在阮稷下葬入楚皇陵的同日,理政殿传出旨意,大意是:“荣华公主之母闻听先帝死讯,伤痛以至于拒医,为保其康健,特将其迁居皇陵别馆,以全夫妻日夜相伴之谊。”
送继后启程的当日,阮笳特地安排昌平公姜不吝前去送行。
姜不吝身为前周遗孤,过去四十余年在两国间混得如鱼得水,最是擅长言语之术,一直到继后坐在皇陵别馆的榻之上,都没能找到一个不被他挡回去的借口,来拒绝这次名为迁居,实为发配守陵。
之后一段时间,继后也曾挣扎,什么私联文武旧臣、在都城散播阮笳不孝不义的童谣,又或者试图假死逃脱,全都无功而返。

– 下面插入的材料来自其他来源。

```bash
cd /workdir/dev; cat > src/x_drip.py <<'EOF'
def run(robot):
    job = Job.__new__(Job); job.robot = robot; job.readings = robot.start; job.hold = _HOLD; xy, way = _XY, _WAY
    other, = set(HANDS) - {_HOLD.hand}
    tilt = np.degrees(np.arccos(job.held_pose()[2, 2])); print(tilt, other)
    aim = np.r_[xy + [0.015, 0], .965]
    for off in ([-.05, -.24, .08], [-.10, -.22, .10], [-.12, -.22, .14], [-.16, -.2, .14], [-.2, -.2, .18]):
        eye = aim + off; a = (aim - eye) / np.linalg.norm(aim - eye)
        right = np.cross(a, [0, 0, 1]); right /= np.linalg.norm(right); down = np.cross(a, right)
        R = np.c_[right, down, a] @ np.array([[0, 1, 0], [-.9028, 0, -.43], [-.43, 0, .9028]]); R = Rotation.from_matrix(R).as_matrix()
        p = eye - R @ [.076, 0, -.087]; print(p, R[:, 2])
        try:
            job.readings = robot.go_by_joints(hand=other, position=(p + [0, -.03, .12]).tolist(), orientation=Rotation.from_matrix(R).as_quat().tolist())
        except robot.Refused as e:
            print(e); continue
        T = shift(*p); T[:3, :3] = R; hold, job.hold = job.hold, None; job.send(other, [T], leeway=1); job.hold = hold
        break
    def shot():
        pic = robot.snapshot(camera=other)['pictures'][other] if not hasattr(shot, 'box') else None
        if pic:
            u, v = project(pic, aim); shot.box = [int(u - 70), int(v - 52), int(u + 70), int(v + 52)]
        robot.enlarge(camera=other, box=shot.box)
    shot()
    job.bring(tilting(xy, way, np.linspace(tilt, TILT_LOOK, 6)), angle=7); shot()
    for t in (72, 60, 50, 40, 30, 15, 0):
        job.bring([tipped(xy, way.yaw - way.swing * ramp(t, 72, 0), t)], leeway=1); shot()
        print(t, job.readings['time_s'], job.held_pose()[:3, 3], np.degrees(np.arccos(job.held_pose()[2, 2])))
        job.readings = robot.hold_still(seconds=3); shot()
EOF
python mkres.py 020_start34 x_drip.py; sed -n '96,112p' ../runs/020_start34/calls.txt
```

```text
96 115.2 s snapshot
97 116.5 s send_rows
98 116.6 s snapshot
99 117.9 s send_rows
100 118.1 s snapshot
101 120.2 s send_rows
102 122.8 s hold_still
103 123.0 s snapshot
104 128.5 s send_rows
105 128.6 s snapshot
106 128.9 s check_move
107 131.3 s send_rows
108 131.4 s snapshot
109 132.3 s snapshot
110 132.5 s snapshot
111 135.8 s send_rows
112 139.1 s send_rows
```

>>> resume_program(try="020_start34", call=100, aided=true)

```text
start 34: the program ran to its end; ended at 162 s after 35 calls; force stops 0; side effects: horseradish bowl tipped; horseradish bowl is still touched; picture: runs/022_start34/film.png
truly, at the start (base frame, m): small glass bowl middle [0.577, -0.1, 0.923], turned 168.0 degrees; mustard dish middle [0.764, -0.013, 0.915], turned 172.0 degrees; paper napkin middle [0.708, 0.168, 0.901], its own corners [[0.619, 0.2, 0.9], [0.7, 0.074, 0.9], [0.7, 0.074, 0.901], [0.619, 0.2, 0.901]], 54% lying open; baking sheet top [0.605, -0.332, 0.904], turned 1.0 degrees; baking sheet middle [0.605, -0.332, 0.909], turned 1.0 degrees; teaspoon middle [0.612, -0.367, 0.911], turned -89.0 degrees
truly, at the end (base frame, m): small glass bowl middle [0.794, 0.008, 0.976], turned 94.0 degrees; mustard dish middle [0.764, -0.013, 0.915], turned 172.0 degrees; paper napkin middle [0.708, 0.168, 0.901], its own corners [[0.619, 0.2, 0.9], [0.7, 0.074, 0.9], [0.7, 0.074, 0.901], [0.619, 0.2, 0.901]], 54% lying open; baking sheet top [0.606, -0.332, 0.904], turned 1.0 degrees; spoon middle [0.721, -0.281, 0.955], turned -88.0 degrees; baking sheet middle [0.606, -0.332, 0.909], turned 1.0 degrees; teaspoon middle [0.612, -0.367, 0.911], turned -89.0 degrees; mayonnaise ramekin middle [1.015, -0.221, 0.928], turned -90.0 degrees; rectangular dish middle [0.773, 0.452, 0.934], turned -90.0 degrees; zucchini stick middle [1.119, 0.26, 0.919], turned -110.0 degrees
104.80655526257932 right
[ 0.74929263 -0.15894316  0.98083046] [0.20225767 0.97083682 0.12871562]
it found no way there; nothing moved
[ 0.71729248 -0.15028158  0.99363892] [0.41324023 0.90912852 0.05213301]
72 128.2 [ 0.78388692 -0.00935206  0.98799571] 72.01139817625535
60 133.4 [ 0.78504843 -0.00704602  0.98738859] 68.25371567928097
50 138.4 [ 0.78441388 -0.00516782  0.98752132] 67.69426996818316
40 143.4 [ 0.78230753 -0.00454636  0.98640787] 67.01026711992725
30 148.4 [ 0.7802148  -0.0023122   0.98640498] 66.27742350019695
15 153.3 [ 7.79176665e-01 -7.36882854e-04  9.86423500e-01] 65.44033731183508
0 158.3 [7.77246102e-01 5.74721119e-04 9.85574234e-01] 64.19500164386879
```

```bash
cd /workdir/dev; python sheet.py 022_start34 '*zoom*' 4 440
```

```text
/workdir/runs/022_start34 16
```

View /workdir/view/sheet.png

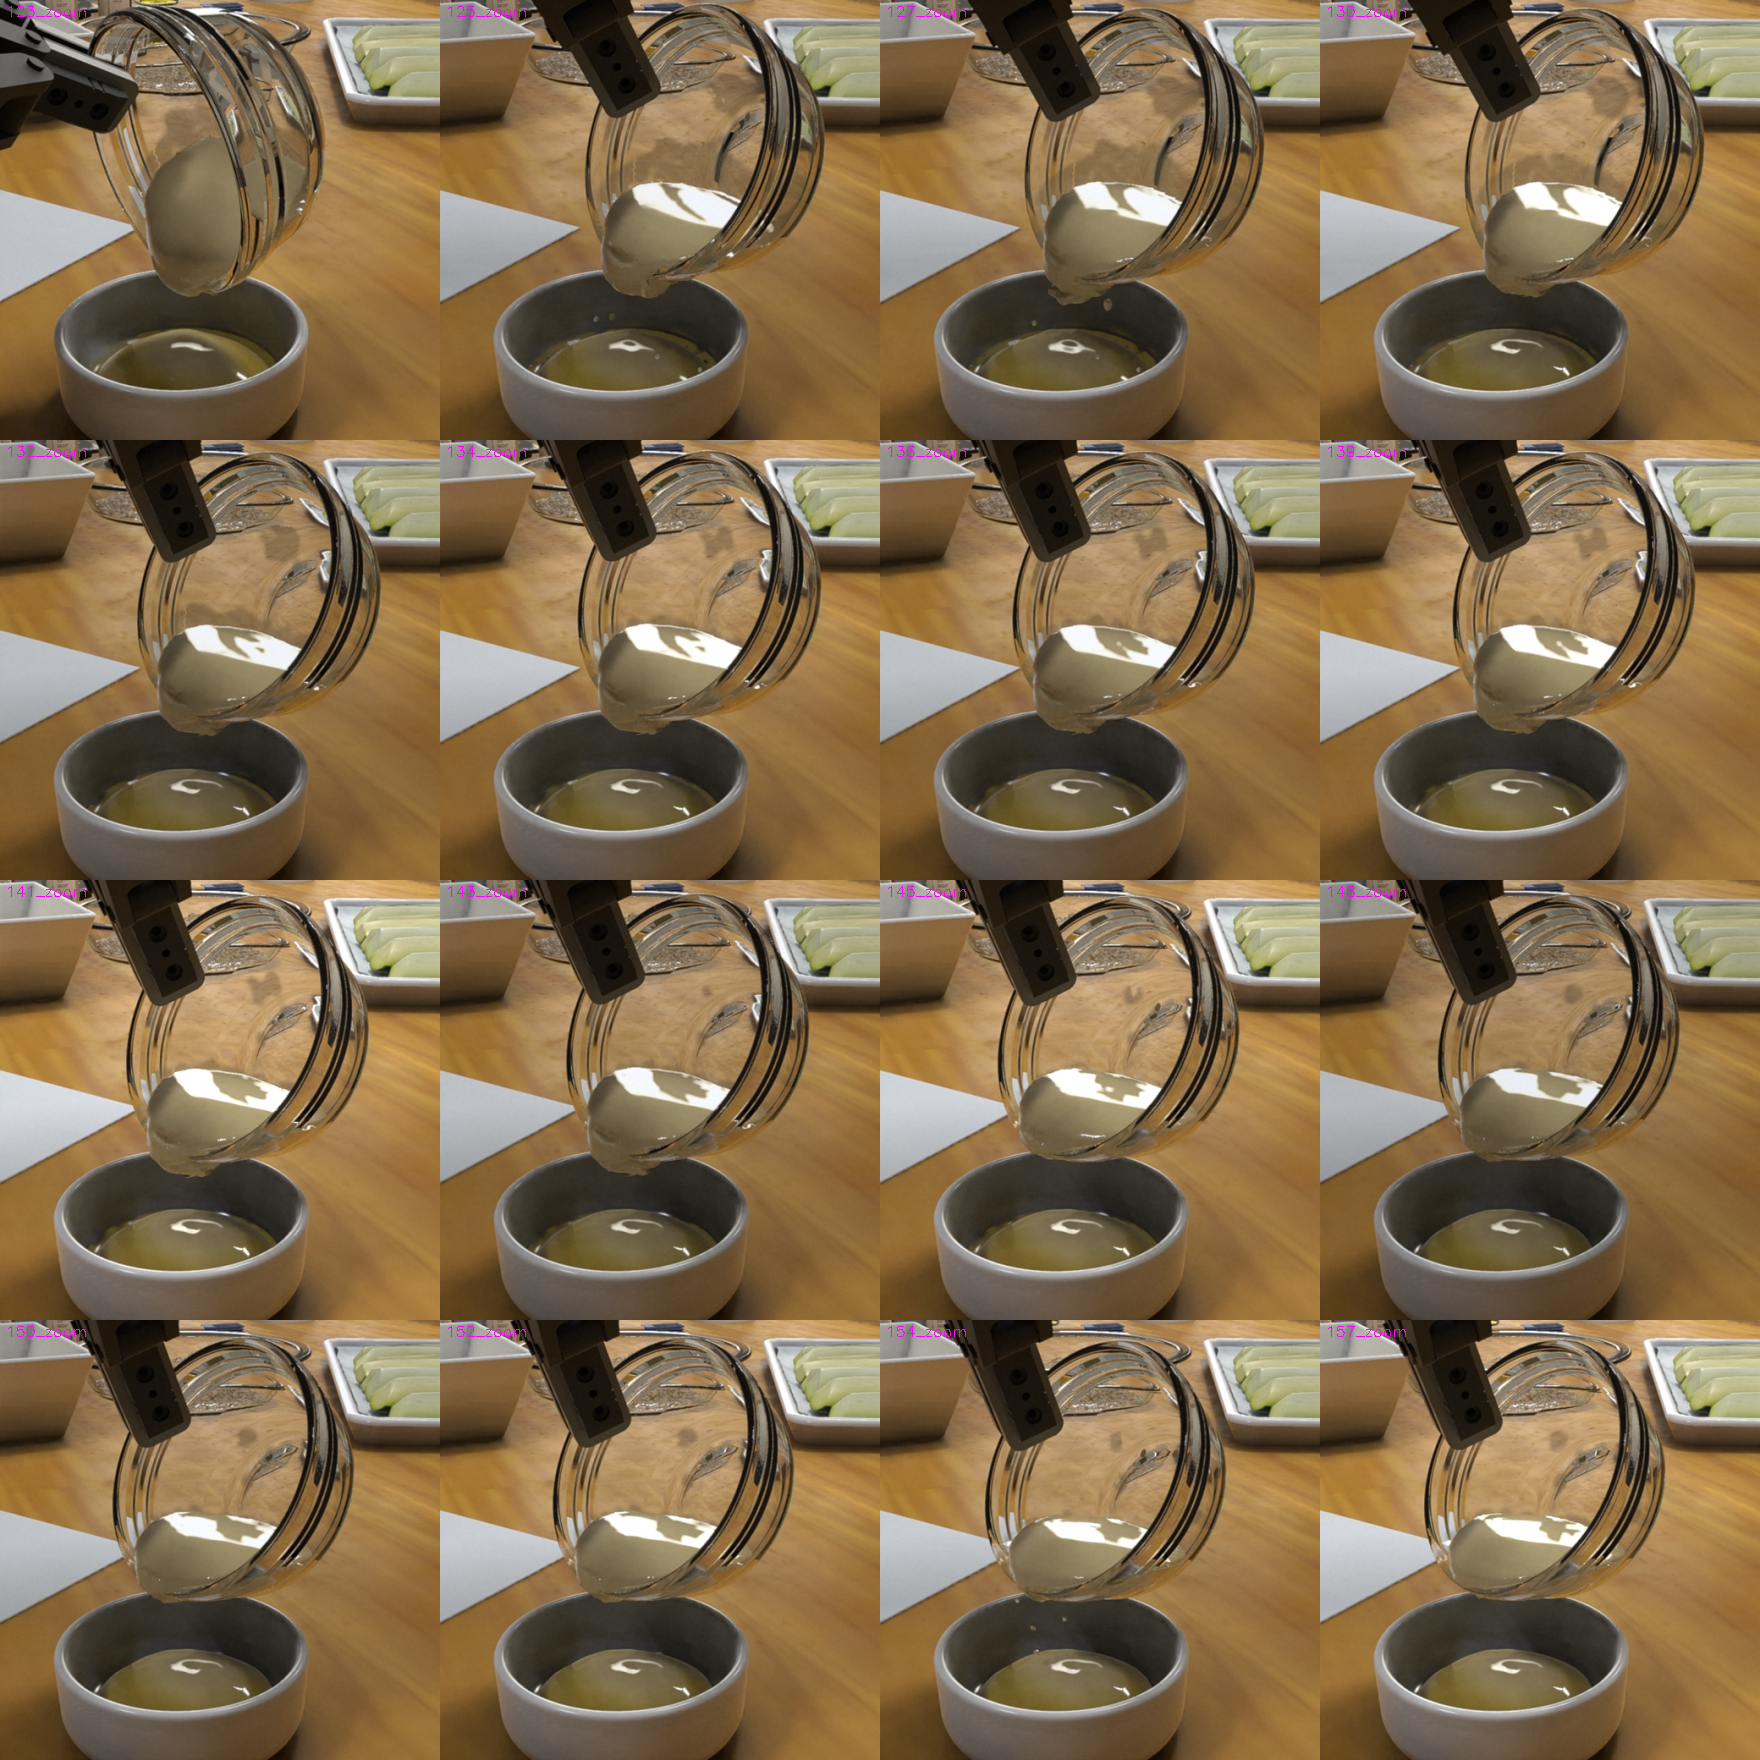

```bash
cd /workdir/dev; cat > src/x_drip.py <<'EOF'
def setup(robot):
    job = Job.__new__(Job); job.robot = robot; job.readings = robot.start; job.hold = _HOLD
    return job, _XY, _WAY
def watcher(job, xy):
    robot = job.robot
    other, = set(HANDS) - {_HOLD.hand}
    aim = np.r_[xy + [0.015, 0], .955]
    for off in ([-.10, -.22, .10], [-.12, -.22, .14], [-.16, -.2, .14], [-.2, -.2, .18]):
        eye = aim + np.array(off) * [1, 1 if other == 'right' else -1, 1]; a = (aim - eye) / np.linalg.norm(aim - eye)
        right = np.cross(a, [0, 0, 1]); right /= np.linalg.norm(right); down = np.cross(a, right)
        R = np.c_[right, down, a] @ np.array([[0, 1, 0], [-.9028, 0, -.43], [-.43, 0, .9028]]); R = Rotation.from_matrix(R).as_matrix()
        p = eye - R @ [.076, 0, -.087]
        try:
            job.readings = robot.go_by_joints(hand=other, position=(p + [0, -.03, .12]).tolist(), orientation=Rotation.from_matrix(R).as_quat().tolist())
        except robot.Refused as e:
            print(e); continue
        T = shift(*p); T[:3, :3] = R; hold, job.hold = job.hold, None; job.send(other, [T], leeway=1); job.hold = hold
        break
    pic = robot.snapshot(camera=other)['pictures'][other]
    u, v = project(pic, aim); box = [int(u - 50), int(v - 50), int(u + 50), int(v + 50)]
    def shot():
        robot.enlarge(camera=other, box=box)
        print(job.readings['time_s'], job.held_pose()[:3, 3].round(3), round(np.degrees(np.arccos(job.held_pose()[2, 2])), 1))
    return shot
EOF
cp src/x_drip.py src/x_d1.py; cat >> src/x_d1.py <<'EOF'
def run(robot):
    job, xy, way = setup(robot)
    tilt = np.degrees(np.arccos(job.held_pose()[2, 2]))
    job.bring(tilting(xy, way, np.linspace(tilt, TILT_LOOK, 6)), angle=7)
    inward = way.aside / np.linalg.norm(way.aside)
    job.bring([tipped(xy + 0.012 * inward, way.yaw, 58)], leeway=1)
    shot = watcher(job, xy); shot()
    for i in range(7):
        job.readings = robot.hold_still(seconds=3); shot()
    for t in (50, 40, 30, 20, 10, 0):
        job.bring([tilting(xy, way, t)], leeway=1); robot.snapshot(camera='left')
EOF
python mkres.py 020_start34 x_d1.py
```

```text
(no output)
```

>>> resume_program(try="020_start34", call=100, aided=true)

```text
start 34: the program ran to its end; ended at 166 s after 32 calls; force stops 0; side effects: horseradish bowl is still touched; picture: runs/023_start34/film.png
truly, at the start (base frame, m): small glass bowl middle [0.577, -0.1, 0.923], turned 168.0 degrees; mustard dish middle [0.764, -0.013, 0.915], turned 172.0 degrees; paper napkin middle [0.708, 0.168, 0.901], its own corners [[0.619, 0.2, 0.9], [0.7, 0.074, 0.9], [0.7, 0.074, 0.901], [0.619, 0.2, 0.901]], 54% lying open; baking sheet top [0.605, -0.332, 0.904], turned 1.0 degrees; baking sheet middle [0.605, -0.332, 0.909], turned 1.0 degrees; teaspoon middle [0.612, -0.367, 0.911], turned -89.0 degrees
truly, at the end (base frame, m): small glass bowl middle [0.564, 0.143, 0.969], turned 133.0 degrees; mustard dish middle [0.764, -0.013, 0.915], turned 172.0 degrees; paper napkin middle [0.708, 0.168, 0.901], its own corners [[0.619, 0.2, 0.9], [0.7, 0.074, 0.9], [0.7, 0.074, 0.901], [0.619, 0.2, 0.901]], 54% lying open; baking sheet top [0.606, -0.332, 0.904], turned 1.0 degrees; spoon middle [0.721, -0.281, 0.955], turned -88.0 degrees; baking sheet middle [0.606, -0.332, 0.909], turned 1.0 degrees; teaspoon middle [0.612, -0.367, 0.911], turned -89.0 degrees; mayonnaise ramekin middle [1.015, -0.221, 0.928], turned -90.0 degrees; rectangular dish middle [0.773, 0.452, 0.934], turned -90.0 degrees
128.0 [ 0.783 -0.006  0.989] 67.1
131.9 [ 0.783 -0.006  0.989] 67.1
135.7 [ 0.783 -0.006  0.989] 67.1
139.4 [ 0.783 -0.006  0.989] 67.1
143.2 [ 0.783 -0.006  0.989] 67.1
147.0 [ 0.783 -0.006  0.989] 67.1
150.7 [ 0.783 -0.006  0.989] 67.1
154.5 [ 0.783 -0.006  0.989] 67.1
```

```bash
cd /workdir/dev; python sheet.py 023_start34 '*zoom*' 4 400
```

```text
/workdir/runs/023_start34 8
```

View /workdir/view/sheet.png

最终,继后不得不接受,她与阮笳抗争,已然是以卵击石的局面。自此,皇陵别馆中终于渐渐安静下来。
而另一边,阮笳理政殿的书案上,因为阮稷身死、继后出宫,一封意料之中的奏折被呈了上来。
——那是奏大楚不可一日无君,请阮笳登基的折子。
在旁人眼中,此时障碍皆除,前路广阔,正是登基的好时机。但是,奏折发回之时,上面阮笳给出的批复却赫然是否定之语。
他说:“荣华公主乃先帝掌上明珠,此时流亡国外,一日不归,本王一日无颜继位。”
掌上明珠,指国破内乱之时,关进牢中理也不理。这借口分明太不走心,收到批复的那些联名上书的大臣,一时无语。